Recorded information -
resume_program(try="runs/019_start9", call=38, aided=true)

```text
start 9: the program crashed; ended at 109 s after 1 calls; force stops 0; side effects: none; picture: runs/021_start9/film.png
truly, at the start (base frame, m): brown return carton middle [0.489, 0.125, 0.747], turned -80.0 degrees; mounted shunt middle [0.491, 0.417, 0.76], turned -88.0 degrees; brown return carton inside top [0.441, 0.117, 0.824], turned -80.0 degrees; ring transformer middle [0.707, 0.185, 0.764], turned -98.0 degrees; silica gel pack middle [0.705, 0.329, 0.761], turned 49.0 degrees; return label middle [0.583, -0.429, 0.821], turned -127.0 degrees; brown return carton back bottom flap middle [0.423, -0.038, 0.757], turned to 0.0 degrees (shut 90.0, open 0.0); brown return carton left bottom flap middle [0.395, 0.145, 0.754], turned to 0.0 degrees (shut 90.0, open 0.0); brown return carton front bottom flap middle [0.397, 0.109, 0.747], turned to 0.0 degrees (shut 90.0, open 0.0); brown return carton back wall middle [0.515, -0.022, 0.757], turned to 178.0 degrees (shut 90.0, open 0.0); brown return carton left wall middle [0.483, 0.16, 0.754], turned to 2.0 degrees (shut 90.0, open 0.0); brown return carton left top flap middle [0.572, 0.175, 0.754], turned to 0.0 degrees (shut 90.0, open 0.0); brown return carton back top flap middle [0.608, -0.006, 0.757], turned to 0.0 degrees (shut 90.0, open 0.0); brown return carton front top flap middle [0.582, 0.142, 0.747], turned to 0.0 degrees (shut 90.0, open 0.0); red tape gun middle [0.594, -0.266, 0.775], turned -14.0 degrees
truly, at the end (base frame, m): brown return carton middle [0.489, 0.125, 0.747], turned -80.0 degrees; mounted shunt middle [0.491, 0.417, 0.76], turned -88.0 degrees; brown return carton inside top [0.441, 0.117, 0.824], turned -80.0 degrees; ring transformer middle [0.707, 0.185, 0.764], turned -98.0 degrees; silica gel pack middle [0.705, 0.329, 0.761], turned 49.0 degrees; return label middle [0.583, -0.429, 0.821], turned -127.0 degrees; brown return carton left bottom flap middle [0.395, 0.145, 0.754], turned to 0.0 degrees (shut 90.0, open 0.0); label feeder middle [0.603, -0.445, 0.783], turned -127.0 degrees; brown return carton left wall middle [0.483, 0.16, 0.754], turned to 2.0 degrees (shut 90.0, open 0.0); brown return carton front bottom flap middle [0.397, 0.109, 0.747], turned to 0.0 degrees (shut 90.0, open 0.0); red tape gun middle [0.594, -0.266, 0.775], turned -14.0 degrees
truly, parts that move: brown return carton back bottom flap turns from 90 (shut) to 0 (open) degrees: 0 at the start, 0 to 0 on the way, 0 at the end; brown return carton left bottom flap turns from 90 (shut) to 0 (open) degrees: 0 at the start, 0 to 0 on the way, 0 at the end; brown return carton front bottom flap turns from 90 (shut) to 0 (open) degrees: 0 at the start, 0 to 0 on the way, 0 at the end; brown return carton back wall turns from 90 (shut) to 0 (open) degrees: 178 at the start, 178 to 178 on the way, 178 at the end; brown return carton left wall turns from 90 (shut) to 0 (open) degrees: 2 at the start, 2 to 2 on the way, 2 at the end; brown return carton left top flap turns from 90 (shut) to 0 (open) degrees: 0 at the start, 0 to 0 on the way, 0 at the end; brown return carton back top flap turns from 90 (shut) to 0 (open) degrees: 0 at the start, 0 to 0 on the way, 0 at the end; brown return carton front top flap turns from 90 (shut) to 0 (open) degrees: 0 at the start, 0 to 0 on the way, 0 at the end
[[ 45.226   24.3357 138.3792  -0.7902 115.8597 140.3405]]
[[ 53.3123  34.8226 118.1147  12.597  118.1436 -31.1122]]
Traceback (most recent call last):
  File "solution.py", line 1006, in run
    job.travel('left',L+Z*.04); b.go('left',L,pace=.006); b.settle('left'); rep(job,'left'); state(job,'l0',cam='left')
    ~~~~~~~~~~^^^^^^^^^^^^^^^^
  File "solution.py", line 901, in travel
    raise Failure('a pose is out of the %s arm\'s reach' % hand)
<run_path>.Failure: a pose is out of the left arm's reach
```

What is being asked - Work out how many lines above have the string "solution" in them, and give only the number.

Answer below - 2